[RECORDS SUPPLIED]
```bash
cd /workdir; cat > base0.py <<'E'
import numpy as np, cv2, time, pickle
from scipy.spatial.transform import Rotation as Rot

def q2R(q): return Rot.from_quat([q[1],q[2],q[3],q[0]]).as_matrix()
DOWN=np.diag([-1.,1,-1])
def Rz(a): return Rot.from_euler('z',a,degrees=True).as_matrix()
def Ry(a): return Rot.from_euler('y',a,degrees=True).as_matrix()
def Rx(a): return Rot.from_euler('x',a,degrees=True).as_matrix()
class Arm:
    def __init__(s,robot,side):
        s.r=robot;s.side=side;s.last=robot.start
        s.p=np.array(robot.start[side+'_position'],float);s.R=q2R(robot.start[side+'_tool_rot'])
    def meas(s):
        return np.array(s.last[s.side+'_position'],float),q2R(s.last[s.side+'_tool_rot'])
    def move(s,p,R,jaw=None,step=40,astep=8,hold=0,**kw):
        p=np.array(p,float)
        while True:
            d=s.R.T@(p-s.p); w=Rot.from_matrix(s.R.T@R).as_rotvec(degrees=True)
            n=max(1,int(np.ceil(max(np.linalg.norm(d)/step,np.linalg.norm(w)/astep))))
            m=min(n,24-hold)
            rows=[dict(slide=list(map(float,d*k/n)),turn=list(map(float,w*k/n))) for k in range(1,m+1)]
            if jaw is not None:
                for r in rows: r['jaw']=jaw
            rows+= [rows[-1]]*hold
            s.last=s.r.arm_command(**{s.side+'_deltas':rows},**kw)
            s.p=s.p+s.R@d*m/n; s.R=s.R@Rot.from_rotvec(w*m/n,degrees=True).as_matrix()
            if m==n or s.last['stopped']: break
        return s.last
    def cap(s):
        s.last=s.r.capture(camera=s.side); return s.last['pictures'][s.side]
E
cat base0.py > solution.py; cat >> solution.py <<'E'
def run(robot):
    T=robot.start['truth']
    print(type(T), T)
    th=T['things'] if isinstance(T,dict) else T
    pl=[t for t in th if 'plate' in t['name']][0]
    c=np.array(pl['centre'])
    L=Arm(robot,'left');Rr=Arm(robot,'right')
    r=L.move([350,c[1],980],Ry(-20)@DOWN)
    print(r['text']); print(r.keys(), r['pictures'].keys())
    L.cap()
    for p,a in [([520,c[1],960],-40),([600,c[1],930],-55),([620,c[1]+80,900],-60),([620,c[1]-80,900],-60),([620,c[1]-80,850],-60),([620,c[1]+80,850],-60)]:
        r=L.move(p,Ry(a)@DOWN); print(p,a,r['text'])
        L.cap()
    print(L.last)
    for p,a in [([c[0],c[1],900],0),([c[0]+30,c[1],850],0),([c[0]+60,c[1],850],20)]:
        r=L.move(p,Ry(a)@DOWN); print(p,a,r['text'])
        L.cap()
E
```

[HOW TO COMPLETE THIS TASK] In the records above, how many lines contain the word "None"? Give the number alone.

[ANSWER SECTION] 2